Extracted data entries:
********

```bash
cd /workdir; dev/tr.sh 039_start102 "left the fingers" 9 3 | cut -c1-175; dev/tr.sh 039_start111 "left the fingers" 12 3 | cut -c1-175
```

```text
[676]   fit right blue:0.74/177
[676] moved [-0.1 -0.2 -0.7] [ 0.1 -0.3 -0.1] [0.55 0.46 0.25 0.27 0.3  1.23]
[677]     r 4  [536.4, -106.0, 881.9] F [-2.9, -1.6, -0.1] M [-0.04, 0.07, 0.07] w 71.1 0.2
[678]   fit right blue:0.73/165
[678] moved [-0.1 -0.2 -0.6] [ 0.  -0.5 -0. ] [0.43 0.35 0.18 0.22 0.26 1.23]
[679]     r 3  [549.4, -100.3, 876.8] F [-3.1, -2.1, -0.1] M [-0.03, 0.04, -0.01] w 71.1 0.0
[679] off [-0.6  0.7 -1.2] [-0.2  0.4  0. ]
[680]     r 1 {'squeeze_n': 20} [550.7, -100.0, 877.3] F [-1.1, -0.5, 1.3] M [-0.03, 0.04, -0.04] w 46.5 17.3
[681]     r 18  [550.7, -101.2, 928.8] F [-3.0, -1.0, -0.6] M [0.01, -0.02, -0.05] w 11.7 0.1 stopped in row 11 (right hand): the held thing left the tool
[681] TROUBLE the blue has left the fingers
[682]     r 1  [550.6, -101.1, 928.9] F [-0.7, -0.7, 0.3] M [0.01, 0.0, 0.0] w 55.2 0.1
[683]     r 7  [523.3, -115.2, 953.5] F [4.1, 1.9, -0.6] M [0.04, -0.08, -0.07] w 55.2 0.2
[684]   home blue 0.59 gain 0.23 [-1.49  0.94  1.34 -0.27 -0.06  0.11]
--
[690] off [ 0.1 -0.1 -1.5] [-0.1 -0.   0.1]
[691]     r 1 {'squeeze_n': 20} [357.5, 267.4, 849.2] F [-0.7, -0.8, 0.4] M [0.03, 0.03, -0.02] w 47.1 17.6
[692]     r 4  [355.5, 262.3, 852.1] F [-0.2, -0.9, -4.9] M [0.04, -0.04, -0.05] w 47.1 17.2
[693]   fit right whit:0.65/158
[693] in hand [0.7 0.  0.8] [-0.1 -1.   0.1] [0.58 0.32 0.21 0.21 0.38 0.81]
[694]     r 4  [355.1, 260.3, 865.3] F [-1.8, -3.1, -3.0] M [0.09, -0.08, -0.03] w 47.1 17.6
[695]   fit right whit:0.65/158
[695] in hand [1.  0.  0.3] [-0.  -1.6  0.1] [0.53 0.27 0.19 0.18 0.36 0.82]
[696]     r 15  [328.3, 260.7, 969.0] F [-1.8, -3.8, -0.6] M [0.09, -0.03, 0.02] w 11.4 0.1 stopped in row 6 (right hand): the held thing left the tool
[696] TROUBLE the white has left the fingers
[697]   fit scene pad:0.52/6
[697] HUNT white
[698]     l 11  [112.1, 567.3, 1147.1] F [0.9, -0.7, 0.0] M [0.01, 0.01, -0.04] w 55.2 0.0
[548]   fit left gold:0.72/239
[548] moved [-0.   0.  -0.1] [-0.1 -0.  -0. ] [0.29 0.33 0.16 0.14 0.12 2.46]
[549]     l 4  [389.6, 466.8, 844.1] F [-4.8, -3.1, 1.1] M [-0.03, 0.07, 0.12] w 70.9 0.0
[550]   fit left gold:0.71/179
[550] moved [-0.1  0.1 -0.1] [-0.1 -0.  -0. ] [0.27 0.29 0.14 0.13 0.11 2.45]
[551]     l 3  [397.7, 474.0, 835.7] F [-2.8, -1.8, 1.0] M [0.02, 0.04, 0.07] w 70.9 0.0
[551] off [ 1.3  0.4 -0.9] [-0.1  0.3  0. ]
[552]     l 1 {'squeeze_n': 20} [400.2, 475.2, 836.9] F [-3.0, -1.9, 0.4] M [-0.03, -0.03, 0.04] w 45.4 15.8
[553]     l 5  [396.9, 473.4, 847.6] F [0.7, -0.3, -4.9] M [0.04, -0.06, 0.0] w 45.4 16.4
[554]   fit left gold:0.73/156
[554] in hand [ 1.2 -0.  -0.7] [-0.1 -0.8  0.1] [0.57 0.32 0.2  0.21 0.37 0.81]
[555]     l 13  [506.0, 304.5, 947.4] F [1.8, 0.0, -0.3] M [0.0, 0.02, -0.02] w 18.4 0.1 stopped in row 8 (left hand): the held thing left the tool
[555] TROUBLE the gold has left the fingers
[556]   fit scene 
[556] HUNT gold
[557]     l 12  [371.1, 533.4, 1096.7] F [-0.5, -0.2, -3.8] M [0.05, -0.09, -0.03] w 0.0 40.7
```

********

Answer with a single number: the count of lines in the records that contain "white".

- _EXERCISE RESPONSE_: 2